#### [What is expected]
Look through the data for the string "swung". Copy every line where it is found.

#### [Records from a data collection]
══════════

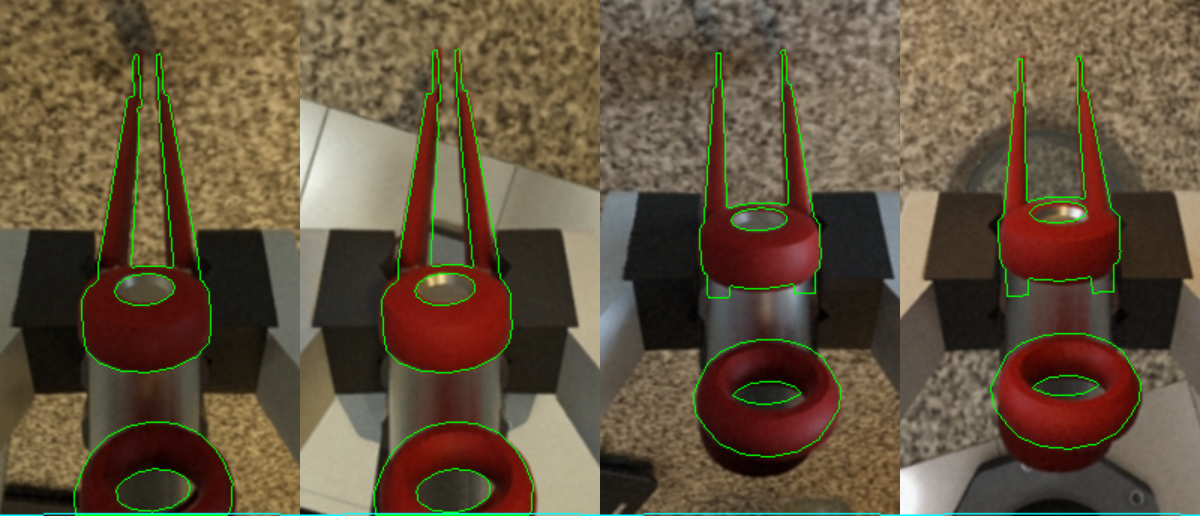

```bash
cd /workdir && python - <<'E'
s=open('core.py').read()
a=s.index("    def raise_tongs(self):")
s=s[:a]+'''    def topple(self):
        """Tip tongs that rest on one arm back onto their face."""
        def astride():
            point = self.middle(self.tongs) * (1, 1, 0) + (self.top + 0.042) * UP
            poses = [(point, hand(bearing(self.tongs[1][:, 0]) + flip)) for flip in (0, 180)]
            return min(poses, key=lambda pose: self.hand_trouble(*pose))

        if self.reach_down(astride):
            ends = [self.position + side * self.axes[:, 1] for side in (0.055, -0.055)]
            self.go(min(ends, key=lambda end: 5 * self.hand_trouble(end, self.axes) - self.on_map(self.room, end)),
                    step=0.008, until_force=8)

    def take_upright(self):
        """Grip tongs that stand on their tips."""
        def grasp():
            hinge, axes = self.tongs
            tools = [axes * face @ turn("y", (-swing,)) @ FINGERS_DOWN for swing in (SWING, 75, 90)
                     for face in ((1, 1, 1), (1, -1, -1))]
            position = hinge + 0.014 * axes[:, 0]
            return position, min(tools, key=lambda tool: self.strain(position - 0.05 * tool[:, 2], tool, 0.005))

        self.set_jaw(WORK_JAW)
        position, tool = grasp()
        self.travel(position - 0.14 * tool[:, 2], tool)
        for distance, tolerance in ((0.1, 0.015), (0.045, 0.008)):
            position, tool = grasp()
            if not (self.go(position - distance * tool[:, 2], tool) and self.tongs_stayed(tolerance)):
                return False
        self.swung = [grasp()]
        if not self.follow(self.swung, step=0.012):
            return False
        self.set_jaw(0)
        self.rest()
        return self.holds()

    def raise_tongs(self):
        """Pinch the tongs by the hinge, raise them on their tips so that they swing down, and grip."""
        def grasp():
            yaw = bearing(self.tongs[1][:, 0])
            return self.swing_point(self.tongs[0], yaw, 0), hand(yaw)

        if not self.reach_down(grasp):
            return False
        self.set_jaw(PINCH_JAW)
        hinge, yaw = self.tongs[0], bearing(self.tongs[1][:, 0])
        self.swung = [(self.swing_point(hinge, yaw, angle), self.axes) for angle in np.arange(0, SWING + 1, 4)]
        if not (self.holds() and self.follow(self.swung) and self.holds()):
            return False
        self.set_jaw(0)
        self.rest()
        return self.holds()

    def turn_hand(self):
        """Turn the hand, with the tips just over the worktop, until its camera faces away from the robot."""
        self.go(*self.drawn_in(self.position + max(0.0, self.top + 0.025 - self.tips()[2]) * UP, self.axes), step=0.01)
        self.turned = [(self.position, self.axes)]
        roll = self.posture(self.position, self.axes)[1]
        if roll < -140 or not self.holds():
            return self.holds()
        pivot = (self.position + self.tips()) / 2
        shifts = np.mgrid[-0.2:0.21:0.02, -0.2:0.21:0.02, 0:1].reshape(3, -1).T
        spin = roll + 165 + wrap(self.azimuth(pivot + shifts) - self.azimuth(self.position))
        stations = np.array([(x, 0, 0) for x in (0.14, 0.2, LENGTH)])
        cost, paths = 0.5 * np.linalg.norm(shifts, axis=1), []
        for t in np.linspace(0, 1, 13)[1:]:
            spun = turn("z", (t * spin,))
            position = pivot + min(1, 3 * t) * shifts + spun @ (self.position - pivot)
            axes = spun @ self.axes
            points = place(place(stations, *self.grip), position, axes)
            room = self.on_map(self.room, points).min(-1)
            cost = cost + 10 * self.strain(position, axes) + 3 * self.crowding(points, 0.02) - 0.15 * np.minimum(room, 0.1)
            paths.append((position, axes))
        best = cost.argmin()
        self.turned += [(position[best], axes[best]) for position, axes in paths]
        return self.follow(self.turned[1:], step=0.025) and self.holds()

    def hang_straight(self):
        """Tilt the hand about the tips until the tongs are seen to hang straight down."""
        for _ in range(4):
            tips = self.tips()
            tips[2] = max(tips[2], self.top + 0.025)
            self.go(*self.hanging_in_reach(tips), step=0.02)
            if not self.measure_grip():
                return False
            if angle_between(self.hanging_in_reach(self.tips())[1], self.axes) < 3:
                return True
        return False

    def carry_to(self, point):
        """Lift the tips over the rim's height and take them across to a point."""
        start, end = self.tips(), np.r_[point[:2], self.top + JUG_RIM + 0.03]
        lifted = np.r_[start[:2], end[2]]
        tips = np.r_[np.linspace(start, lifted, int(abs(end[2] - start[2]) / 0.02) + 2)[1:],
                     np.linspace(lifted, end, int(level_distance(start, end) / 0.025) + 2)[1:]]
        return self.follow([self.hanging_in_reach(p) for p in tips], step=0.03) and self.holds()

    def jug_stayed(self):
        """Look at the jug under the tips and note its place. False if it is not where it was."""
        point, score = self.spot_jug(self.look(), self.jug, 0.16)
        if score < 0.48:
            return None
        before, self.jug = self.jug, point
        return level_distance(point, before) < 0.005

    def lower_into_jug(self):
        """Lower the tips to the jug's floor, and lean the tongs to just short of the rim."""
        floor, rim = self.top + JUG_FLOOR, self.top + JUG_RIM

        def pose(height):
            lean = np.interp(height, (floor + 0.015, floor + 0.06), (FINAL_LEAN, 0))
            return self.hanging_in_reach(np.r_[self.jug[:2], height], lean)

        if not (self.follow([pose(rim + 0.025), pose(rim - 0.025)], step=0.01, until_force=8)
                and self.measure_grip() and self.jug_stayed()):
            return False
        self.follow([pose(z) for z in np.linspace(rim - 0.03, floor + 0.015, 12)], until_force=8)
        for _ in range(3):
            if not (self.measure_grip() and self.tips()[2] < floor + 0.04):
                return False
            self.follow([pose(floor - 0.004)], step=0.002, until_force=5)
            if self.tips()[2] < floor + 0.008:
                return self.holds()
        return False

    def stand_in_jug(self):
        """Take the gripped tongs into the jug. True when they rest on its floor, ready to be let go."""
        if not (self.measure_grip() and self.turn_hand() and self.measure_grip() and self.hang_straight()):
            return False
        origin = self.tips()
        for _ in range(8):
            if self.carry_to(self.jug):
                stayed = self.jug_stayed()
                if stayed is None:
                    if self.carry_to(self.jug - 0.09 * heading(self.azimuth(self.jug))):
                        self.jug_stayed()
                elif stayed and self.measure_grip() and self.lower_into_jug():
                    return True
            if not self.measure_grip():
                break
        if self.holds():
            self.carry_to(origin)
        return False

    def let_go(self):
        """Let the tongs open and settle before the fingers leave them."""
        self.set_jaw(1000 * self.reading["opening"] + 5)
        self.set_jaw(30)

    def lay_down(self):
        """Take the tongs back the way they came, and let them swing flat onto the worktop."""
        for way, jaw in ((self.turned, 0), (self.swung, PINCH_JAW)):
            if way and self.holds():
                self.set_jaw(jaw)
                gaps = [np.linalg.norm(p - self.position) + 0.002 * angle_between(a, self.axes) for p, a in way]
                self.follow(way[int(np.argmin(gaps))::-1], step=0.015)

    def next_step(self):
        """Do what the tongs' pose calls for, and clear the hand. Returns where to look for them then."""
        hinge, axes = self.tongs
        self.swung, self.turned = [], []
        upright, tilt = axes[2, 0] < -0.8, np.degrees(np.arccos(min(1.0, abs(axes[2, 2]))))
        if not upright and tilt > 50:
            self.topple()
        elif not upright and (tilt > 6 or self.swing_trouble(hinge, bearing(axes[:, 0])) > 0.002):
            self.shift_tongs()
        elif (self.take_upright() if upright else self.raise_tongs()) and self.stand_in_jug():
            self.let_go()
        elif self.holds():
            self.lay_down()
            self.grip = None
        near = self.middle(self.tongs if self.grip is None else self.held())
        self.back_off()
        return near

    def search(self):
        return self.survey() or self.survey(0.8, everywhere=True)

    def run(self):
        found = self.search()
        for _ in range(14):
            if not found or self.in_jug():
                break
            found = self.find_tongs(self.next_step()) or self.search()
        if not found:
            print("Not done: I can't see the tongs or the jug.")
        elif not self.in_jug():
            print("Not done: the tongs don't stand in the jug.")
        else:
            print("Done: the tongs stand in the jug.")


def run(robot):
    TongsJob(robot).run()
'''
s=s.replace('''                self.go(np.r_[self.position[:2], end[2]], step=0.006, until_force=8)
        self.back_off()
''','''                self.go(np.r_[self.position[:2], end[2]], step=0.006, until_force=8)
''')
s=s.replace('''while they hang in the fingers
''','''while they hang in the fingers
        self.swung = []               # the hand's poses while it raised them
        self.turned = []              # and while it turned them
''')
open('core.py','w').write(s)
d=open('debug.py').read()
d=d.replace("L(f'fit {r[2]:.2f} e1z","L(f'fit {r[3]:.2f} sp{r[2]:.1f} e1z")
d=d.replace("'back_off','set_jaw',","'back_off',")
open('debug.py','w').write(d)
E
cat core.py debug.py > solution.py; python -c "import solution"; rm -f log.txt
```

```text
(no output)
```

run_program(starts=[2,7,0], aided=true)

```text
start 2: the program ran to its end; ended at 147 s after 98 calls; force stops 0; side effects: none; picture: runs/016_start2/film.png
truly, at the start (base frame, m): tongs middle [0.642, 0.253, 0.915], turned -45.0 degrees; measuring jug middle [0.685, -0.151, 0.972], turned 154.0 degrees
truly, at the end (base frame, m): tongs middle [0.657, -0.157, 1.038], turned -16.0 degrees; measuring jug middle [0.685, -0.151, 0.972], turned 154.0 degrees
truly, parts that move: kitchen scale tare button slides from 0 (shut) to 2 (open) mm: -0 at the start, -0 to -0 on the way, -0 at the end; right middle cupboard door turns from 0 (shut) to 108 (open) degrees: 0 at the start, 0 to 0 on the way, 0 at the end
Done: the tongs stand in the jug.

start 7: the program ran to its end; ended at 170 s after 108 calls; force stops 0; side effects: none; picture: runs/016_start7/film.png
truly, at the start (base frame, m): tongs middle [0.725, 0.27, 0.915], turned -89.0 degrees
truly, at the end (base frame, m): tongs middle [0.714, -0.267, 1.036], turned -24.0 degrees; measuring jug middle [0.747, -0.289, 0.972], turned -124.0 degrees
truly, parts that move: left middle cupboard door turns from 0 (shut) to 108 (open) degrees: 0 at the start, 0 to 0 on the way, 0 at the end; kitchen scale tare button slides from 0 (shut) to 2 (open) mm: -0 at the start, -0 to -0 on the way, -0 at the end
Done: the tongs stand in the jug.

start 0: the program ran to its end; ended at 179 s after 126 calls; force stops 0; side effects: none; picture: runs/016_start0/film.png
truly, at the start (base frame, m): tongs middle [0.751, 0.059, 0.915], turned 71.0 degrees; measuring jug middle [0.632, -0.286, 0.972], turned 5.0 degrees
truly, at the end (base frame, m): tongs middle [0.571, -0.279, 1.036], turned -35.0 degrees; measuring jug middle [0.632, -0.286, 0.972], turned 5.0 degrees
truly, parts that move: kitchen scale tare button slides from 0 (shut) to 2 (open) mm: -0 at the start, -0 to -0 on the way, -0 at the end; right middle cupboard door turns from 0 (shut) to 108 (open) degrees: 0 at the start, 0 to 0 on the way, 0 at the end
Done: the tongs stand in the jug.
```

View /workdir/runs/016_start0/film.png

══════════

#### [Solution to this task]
        self.swung = [grasp()]
        if not self.follow(self.swung, step=0.012):
        self.swung = [(self.swing_point(hinge, yaw, angle), self.axes) for angle in np.arange(0, SWING + 1, 4)]
        if not (self.holds() and self.follow(self.swung) and self.holds()):
        for way, jaw in ((self.turned, 0), (self.swung, PINCH_JAW)):
        self.swung, self.turned = [], []
        self.swung = []               # the hand's poses while it raised them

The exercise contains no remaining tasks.